L’engagement sans chichis

Difficile de ne pas considérer Olivier Bailly comme un journaliste engagé, de par ses sujets, de par sa manière de traiter les faits. Pourtant, ce terme lui déplaît. Quand l’engagement est abordé, il prend quelques secondes de réflexion avant de répondre.

 « Quand je veux décrire ce qu’est un journaliste engagé, j’ai juste l’impression de décrire ce qu’est un journaliste. Quelqu’un qui travaille les faits, qui les cherche, qui va les découvrir, et puis qui travaille la réalité pour être un traducteur de ces faits », développe-t-il.

Il avoue ensuite être un peu engagé dans le choix de ses sujets. « Comme le disait Robert Fisk, je suis impartial du côté de ceux qui souffrent. Je vais plus facilement travailler sur des sujets d’équité dans le monde que sur la dernière pompe à la mode vendue Avenue Louise ! » Certains de ses papiers sont parfois mis à mal par les rédactions pour lesquelles il travaille, comme celle du journal Le Vif par exemple. Bailly serait catégorisé comme un journaliste de gauche. Bien qu’il soit issu de la bourgeoisie waremmienne (« une gauche conformiste », dit-il en plaisantant), ce Bruxellois d’adoption ne revendique pas cette étiquette politique. « D’autres me catégorisent comme ça », conclut-il.

Médor : par passion

À peine arrivé au lieu de rendez-vous, le journaliste dégainait fièrement le flyer explicatif de Médor. « Médor, n’est pas un chien. Médor sera un trimestriel coopératif belge d’enquêtes et récits. », peut-on lire d’entrée de jeu au dos du petit carton. Olivier Bailly est le cofondateur de ce nouveau mook (mélange de « magazine » et « book »). Il n’aime pas trop mettre ce rôle en avant car, pour lui, le projet place les 17 contributeurs au même niveau.

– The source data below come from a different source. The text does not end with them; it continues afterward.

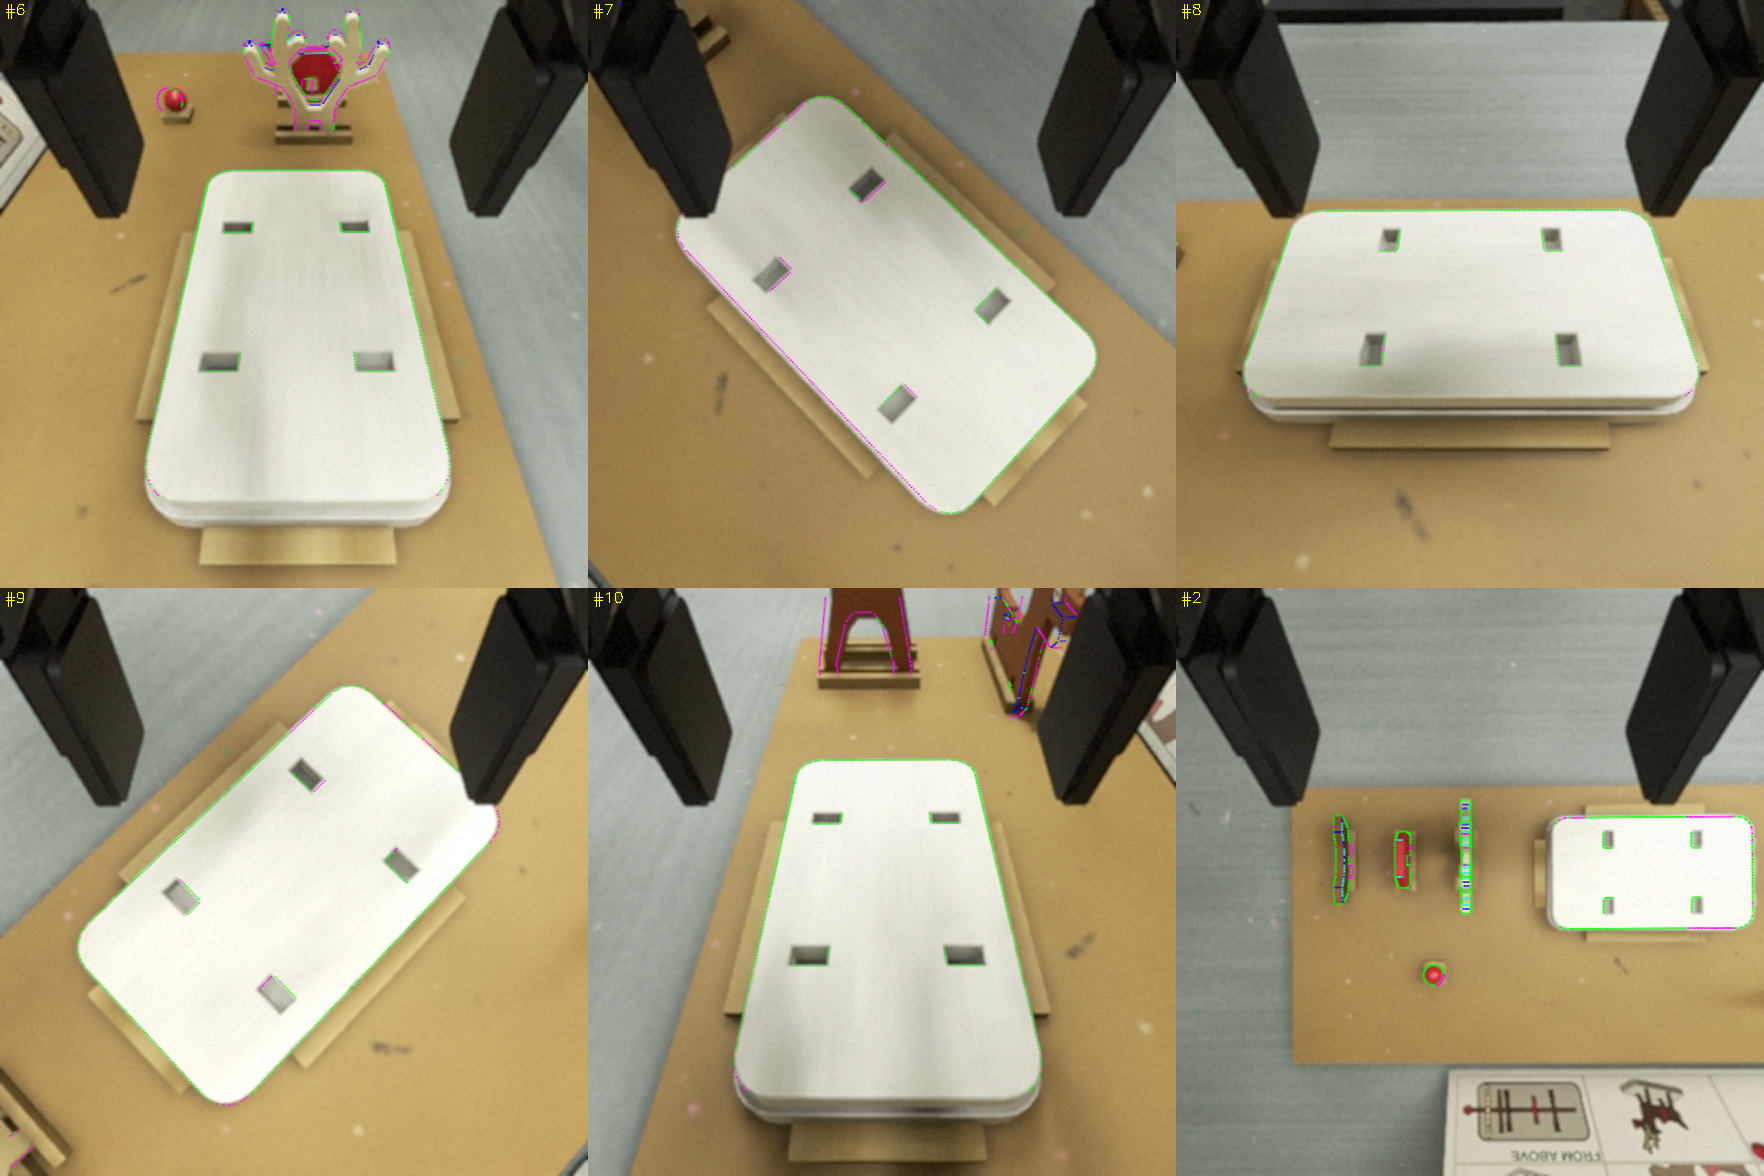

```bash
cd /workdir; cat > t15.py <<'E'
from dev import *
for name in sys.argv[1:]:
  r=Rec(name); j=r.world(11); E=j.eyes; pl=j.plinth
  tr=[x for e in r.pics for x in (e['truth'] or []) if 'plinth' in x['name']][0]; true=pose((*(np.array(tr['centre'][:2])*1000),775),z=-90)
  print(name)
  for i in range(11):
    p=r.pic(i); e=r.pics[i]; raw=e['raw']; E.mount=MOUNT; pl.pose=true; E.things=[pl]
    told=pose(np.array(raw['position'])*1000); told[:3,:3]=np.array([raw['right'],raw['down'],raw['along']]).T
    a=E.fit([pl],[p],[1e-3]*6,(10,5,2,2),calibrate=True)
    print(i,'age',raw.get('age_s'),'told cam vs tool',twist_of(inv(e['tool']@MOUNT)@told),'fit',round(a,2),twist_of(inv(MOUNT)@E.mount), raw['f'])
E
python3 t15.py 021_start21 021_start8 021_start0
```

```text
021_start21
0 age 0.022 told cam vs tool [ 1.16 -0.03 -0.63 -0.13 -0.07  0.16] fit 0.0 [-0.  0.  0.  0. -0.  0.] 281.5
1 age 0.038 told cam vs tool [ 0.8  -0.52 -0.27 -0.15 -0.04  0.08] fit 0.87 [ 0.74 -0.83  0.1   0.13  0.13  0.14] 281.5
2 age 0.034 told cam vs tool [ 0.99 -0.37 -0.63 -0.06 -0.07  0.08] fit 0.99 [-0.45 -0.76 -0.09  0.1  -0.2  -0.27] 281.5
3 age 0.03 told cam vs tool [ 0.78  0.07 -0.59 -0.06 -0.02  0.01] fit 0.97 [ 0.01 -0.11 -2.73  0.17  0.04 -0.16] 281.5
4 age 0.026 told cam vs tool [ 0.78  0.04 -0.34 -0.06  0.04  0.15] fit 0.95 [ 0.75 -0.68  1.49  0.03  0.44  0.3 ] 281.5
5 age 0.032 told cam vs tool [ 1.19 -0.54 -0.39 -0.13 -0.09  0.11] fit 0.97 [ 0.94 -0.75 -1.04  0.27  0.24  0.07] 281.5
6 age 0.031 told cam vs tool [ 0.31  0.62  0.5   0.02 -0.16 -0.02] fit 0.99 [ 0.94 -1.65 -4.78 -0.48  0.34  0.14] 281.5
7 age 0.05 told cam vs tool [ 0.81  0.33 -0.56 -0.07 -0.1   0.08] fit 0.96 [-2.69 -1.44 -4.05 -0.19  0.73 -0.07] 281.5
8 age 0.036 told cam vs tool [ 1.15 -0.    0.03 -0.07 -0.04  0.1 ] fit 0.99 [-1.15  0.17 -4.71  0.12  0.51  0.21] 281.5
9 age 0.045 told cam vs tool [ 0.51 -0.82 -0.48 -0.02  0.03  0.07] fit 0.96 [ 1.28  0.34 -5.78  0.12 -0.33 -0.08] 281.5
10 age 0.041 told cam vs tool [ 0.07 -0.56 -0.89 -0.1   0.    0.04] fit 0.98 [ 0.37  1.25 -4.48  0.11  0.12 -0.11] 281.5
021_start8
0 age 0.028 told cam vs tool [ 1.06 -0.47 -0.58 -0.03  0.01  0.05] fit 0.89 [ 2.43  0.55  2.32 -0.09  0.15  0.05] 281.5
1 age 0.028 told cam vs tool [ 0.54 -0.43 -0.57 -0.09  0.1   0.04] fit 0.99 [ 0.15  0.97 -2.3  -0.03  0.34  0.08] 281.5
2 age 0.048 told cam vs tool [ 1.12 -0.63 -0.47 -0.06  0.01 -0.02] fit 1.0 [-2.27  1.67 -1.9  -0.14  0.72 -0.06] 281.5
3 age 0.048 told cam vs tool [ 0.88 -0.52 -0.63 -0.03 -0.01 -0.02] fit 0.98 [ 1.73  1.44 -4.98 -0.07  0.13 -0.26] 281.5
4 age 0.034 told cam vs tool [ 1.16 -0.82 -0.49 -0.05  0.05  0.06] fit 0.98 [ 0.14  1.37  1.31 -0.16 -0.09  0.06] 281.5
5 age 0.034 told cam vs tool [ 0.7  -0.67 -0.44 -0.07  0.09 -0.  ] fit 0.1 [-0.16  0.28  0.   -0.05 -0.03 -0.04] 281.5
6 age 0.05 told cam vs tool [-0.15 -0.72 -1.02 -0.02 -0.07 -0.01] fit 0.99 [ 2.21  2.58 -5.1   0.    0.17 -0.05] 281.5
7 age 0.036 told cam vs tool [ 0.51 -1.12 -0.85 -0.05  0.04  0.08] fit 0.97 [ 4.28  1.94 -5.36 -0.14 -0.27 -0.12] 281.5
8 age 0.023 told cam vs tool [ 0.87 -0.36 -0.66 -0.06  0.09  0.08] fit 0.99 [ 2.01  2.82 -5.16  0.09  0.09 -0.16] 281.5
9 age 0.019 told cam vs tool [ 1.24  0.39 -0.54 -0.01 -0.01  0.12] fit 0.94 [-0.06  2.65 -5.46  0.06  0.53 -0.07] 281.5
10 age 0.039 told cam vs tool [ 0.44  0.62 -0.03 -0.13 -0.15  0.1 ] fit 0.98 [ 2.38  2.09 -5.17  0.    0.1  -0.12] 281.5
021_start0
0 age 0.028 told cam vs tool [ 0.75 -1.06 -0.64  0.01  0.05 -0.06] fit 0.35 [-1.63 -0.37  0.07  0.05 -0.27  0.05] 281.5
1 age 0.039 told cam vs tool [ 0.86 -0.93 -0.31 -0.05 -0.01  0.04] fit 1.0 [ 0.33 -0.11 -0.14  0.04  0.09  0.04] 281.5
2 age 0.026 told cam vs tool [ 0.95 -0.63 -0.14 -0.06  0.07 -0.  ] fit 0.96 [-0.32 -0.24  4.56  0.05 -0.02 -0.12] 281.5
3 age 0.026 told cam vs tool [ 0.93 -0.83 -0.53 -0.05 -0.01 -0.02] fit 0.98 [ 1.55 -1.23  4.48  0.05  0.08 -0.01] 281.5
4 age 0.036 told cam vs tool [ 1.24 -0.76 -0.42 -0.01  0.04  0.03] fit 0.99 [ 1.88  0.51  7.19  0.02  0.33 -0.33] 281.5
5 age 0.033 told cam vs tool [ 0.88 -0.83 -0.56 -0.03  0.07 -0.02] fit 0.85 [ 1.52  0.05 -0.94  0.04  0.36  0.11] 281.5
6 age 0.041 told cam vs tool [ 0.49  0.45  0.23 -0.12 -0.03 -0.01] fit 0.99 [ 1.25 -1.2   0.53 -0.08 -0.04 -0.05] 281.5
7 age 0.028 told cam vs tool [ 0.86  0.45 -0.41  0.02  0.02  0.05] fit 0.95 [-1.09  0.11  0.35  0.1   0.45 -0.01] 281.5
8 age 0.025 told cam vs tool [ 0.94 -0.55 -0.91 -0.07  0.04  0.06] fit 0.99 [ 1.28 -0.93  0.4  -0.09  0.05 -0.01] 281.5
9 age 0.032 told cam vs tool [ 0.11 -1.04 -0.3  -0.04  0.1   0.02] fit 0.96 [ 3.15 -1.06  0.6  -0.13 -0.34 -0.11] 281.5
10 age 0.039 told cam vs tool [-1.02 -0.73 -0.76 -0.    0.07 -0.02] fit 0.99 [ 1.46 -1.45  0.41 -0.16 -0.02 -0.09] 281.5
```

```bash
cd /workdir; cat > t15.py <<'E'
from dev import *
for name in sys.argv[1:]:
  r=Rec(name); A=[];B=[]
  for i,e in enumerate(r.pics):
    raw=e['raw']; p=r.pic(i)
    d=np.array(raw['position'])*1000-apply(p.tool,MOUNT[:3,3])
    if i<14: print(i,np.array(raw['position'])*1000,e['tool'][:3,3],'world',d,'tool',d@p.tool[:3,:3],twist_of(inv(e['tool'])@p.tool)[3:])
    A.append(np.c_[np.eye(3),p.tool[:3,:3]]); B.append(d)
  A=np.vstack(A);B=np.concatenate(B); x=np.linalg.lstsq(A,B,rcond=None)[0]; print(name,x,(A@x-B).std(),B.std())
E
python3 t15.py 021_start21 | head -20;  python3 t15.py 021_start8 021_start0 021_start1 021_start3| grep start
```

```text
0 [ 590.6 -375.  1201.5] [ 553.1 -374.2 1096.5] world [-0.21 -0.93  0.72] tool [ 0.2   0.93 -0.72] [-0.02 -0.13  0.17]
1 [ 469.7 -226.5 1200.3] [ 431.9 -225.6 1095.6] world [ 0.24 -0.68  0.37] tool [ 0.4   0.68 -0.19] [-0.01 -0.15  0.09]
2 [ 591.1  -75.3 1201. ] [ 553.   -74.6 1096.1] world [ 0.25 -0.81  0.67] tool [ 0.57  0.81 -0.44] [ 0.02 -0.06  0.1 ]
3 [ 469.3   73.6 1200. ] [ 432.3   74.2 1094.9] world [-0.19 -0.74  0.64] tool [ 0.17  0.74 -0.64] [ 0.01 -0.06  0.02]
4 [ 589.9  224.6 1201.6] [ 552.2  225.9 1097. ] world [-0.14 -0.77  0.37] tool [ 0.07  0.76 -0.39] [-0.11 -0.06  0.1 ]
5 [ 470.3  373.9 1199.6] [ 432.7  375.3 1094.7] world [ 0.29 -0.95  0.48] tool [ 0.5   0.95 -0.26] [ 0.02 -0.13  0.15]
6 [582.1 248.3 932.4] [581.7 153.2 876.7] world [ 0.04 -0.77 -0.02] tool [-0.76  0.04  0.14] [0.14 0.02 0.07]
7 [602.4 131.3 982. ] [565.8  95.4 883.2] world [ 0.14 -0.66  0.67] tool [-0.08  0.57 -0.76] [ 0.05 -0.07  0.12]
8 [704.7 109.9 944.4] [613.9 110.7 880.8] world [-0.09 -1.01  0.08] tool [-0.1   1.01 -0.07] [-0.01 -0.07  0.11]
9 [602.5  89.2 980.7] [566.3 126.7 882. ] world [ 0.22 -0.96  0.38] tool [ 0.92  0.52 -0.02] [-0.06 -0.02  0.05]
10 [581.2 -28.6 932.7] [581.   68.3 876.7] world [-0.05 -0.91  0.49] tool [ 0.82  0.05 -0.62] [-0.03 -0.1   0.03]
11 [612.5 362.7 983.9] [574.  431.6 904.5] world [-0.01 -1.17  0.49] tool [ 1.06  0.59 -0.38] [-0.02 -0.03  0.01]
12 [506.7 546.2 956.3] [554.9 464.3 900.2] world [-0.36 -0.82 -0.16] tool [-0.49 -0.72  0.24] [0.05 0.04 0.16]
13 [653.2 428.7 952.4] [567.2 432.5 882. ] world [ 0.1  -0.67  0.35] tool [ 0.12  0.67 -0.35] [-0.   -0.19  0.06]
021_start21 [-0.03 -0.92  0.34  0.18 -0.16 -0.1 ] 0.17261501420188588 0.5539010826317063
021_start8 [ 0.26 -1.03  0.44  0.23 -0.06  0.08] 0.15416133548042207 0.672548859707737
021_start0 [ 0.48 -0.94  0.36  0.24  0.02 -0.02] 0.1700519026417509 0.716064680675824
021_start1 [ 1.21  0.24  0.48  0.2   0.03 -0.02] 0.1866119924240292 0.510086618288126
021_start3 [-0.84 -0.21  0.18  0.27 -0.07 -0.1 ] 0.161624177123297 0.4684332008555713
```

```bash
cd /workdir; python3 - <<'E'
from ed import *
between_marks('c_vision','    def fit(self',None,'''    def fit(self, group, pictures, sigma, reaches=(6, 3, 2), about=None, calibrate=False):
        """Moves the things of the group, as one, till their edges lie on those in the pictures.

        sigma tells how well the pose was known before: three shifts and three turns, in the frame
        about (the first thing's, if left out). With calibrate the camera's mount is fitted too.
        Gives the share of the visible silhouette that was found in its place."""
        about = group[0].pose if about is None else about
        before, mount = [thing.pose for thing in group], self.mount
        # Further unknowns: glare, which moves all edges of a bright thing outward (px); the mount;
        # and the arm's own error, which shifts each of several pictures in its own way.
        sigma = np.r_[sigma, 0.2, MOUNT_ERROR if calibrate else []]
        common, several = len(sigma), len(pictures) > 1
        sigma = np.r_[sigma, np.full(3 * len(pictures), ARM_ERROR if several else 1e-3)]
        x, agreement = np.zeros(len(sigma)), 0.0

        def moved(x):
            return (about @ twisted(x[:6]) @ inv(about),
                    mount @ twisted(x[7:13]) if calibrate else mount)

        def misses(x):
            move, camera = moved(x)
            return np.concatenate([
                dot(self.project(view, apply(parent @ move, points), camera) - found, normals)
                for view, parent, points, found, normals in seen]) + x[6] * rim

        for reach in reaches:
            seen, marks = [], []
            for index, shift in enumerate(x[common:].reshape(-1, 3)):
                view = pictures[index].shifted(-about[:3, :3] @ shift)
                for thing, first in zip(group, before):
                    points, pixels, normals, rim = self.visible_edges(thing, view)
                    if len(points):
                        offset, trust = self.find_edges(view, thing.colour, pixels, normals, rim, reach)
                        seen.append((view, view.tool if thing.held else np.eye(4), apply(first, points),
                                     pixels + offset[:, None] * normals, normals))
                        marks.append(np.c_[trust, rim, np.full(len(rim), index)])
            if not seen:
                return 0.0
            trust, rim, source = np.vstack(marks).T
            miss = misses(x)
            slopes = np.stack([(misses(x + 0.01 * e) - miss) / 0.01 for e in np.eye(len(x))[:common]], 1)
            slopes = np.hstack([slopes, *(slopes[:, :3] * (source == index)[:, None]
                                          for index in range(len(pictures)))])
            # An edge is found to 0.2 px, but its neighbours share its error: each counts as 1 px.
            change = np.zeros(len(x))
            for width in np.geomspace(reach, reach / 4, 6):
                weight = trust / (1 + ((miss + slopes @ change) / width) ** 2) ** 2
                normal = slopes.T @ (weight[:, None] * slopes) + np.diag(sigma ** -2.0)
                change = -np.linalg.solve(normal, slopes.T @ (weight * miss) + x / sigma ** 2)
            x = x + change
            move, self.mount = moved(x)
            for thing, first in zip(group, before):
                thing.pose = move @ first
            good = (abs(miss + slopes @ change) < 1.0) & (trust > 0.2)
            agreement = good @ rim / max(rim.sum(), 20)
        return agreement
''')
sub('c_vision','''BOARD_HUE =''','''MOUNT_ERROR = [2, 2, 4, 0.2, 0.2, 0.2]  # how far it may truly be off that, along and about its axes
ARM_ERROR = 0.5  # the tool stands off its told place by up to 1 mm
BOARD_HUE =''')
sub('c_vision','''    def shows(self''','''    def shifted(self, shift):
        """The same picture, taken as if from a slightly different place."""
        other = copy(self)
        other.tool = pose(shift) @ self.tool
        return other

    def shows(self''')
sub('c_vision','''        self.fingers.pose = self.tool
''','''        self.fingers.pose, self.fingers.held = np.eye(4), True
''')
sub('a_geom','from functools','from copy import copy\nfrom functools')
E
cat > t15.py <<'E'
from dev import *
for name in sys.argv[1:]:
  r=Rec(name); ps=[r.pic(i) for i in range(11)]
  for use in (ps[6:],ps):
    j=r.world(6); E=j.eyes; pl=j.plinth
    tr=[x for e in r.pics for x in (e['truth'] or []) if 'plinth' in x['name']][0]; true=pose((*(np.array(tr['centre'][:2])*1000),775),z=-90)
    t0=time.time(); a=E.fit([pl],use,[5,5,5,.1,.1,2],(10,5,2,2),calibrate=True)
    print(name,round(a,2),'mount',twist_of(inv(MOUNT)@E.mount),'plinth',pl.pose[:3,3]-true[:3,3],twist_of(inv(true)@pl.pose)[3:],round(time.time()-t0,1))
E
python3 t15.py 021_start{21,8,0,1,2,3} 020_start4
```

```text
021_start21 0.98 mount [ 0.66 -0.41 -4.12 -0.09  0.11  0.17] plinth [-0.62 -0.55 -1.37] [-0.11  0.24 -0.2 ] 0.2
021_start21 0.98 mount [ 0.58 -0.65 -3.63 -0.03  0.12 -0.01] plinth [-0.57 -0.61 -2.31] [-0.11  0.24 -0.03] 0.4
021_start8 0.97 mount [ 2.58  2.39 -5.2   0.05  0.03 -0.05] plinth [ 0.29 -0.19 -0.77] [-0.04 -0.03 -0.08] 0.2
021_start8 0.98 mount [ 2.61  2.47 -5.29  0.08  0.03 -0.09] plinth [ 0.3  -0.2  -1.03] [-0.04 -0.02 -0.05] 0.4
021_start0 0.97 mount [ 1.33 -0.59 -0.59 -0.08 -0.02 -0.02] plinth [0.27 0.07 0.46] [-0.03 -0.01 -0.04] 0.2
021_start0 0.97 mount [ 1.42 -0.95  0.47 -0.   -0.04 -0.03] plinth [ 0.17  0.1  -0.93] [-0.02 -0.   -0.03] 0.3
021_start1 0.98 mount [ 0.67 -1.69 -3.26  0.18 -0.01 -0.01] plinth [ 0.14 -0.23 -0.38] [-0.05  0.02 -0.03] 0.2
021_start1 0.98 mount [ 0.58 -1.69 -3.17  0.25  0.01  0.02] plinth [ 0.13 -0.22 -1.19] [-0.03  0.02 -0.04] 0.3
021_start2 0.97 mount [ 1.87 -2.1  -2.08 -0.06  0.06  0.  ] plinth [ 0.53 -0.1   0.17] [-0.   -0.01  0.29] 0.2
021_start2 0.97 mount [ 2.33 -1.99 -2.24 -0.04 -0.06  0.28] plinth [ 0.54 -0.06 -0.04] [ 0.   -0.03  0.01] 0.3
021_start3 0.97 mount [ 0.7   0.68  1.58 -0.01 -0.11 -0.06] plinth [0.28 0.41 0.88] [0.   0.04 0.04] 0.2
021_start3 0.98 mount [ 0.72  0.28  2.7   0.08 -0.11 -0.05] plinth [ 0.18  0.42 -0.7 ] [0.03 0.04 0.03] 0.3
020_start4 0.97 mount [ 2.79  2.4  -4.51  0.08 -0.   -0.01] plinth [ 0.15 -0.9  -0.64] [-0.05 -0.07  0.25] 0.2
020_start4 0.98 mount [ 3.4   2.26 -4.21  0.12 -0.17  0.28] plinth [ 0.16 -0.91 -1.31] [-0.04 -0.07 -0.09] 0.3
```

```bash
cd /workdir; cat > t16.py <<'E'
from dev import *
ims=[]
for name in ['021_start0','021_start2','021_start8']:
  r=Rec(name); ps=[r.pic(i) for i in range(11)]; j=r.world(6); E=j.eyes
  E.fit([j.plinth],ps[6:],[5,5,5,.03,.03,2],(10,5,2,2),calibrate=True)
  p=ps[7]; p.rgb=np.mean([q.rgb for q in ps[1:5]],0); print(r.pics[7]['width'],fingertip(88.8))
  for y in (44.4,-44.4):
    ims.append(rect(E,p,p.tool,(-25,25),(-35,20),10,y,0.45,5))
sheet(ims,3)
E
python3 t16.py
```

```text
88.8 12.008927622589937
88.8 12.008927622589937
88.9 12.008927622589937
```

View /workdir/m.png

« C’est une organisation horizontale, où tout le monde a le droit à la parole. Autour de moi, tous des cons, et ça commence à bien faire ! », badine-t-il,  n’en pensant pas un mot.

Mais au fond, Médor, c’est un peu son bébé. Lorsqu’il a reçu le prix Belfius (encore un) pour son enquête sur le surendettement, en 2011, il lui fallait rebondir, car il ne pourrait pas l’obtenir l’année d’après. L’idée de créer un mook d’enquêtes a donc fait son chemin. Pas pour l’argent, mais pour être libre de ses mouvements. Pour faire ce qu’il aime sans contrainte. « Ça demande de l’effort et de la conviction parce qu’on ne gagne pas un balle pour le moment. Mais ce qui est sûr, c’est que ça ouvre des horizons », argumente le journaliste. Mais dans cet effet de groupe, qu’est donc devenu le misanthrope? Celui qui aimait tant écrire seul ? « Je suis contradictoire, je ne vous le cache pas », commente-t-il avec dérision. Un brin arrogant, aussi. Comme pour se protéger du monde qui l’entoure, et qu’il raconte si bien.